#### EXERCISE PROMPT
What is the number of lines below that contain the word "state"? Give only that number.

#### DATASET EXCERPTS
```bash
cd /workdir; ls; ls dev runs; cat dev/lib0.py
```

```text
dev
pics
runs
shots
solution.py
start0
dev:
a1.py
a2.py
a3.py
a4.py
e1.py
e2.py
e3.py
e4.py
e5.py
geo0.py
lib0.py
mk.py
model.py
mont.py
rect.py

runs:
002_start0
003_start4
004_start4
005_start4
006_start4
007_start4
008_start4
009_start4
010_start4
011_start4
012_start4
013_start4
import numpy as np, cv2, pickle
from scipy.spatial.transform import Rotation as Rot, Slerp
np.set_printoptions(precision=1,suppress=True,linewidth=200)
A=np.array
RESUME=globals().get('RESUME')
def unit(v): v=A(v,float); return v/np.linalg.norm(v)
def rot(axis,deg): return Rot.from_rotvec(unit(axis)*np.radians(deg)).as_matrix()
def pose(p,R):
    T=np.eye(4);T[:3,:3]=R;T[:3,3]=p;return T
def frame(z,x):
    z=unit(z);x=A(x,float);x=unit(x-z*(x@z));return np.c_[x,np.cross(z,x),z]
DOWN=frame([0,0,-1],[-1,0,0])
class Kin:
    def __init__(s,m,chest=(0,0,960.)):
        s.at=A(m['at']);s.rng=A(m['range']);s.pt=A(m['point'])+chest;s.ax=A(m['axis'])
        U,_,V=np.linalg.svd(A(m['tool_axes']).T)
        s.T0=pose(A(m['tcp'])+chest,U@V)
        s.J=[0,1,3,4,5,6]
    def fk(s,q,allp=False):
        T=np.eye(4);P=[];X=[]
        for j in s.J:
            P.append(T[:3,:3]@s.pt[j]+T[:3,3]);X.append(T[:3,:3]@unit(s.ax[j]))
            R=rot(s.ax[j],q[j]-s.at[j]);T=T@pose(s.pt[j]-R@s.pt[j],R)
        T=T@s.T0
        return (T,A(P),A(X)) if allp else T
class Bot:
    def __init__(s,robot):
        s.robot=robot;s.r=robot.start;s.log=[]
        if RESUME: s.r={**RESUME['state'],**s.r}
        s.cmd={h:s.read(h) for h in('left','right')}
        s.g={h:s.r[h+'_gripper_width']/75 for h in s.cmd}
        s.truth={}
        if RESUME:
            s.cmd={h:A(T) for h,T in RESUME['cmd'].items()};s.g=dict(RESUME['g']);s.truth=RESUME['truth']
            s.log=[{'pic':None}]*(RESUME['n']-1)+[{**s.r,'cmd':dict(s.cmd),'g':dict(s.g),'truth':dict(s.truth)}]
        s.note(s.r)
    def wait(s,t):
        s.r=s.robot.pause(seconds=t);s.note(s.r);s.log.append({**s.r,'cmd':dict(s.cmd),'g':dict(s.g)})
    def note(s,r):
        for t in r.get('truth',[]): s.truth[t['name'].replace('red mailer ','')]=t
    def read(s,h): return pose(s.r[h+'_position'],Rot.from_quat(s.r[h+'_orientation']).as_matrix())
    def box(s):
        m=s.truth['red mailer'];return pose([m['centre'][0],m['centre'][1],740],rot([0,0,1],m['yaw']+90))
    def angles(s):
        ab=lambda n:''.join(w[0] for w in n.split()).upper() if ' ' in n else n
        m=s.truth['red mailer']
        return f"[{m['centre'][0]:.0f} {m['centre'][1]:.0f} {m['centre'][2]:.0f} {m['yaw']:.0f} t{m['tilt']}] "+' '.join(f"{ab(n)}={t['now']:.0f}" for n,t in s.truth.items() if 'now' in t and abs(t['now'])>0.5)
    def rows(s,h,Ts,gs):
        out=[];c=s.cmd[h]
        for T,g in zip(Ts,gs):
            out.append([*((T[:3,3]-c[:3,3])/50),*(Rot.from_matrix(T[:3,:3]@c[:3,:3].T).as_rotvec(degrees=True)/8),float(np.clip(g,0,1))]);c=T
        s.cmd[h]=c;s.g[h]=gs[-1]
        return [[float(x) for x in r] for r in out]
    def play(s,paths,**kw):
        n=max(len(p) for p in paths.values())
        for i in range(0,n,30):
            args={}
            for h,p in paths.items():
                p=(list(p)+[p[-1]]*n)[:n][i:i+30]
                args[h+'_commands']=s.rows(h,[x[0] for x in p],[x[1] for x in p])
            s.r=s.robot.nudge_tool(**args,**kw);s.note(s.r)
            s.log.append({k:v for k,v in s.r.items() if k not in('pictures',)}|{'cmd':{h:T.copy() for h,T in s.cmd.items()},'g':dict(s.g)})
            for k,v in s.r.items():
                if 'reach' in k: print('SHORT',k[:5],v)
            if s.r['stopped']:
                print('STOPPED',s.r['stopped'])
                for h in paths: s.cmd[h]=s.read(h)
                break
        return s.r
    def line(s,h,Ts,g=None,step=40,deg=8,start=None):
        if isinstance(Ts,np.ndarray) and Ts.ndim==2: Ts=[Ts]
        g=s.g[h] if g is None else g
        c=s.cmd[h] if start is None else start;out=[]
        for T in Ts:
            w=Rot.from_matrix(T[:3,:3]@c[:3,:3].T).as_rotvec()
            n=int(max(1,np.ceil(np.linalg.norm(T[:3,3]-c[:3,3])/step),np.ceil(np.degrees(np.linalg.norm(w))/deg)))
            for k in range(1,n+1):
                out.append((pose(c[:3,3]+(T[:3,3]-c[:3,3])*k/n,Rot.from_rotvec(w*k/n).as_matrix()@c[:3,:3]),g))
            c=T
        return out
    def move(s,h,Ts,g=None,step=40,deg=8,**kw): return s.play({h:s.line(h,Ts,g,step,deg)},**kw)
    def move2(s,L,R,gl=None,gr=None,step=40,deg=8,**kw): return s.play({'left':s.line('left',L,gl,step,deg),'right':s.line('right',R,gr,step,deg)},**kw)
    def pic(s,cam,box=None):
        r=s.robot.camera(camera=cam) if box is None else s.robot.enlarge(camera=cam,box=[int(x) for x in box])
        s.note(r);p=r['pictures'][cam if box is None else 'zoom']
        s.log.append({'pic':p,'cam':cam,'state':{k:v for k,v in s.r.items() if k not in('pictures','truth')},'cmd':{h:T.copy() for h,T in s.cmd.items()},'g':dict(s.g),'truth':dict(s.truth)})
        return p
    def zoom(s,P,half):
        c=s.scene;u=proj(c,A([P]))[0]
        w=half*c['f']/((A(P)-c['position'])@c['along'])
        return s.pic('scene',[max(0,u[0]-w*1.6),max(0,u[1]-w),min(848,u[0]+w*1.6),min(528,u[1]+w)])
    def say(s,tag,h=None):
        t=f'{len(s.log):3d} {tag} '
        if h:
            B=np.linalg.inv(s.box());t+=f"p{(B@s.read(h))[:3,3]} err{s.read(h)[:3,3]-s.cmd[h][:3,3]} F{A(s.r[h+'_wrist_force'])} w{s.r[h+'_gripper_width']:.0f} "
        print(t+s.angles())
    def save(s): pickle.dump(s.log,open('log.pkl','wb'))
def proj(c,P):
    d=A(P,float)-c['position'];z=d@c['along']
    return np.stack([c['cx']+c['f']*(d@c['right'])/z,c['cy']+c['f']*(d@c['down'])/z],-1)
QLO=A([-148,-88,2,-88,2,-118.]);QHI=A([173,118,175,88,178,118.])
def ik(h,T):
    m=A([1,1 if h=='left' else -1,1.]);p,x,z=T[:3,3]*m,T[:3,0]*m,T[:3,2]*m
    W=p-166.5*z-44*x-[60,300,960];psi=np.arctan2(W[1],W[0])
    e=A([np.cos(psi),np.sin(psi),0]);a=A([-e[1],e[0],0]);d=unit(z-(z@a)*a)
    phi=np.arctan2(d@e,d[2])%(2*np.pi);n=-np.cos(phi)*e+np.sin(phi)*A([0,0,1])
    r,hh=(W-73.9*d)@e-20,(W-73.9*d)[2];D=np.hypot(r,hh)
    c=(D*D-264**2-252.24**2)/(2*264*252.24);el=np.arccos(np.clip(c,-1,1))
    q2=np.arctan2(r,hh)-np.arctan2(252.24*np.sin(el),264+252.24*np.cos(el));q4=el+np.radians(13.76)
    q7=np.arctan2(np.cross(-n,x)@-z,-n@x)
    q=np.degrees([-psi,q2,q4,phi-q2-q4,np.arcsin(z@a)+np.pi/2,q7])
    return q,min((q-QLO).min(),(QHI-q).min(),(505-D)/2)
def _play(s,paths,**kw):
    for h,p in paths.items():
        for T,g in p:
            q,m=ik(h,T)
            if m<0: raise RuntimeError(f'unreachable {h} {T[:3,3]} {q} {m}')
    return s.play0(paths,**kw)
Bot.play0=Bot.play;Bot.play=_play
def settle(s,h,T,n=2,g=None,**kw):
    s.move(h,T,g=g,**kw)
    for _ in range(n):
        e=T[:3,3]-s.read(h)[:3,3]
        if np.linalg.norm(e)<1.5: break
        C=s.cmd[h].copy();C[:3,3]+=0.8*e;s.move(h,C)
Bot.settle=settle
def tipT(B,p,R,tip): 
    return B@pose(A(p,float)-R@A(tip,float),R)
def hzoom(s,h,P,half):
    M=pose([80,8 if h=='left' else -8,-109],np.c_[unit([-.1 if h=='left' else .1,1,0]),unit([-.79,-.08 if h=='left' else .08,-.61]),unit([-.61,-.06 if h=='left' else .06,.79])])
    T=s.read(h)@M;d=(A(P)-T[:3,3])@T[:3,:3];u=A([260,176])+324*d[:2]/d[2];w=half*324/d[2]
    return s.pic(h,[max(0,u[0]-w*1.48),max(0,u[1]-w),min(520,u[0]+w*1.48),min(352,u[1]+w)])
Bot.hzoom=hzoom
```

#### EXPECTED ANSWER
2